Le postier de Chandolin

Chantal Boedts,

Le ventre bercé par les poissons d’eau douce, le marchand de pierres dormait.

Le mois de juin conjuguait l’humidité des pluies torrentielles de l’hiver et du printemps.

Théodore Tsaganos flottait dans le sfumato des vapeurs cumulées, la digestion perdue dans l’orchestration végétale du silence. Sa barque avait dérivé entre deux nénuphars géants, la pointe de sa coque soulevait mollement leurs corolles. Les jacinthes d’eau chatouillaient les bottines odorantes du trop marcheur, marchand de pierre. Englouti dans la jungle dégoulinante, le temps le mangeait.

Sur la rive, en amont Maria Sol immobile, l’observait pourrir, le cœur parasité de contradictions.

Aaah, … il savait maintenant les carnavals et les musiques du Brésil ! ! !

Elle le revoyait, frôlant les danseurs dans son bermuda repassé, sonné de percussions, … mais le cœur si froid qu’elle en frissonnait en tirant sur sa robe fendue.

Un cri d’oiseau, Maria Sol s’enfuit.

Elle reviendra demain, et tous les jours du calendrier, jusqu’à ce qu’il n’y ait plus de feuilles à arracher, jusqu’à ce que la jungle avale son Théodore Tsaganos.

Alors le nœud qui fait mal entre les deux seins de Maria Sol, depuis leur rencontre il y a trois ans se dénouerait enfin, dans cette carte postale finale…

Chercheur de pierres, elle en avait enfin tenu un dans ses bras, fascinée qu’elle était de voir défiler ces aventuriers qui passaient ramasser les plus beaux joyaux qui poussaient sous ses pieds à elle, Maria Sol et qu’elle ne porterait jamais…

Elles étaient reines dans les mains de son Théodore, cristaux bruts et jardins à polir ; leur sort était scellé dans les yeux las des mineurs d’émeraudes, prêtes à partir pour le monde du luxe et du dollar.
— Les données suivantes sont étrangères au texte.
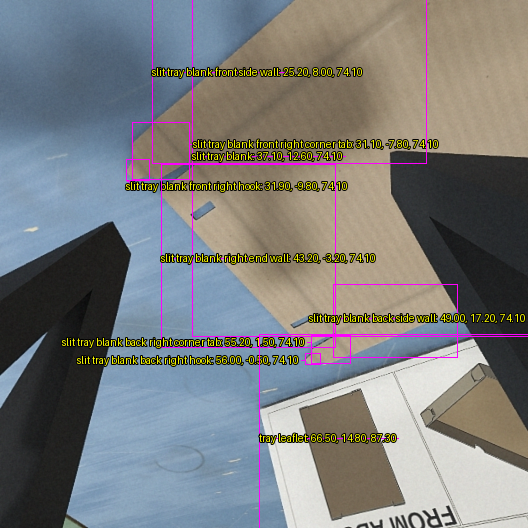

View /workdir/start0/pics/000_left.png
Il savait jauger la valeur de leurs couleurs, imaginer la vie de leurs futures facettes. Il pouvait même, en clignant de l’œil gauche, déduire leurs futures formes au travers de la matière brute. Il les sortirait de l’ombre pour les plaquer au cou des femmes occidentales. Elle riait nerveusement à penser que la terre les couvrirait à nouveau, quand on les enterrerait avec leurs vieilles propriétaires.

Théodore Tsaganos faisait parfois la grimace, c’était assez régulier, il sortait de sa petite poche de jeans deux émeraudes de taille marquise d’un vert fascinant, qui dormaient dans du coton au fond d’un pli en papier mica. Chaque fois il papillonnait de ses cils roux, soufflait sur les émeraudes pour les embuer, puis les malaxait dans le coton.
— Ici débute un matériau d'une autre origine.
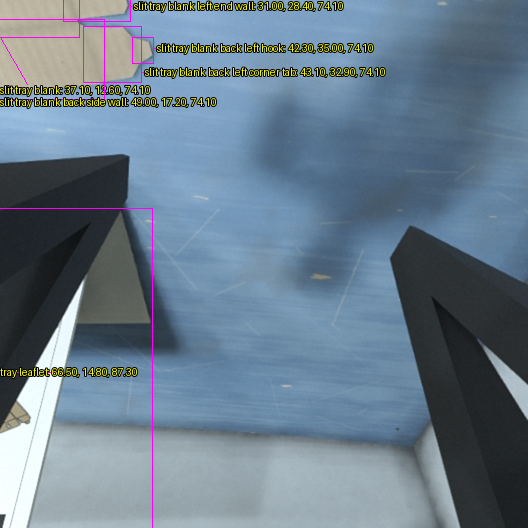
Elle l’avait surpris plusieurs fois à ce manège, sans comprendre, si ce n’est par instinct de femme que ce rituel représentait un danger. Maria Sol n’aimait pas l’air dévot avec lequel Théodore restait prostré à contempler ses marquises. D’ailleurs il se cachait d’elle pour son petit office.

Il y avait une autre femme, une femme du pays où partaient les cartes postales que Théodore envoyait chaque fois qu’il la quittait, elle avait remarqué cette sorte de jonction qu’il faisait entre son dernier jour avec elle, et le retour au pays…

Maria Sol ne saurait jamais la vérité, mais son acte était posé, il fallait que Théodore reste ici, à pourrir dans la lagune, pour qu’aucune autre ne le prenne, de l’autre côté de la terre.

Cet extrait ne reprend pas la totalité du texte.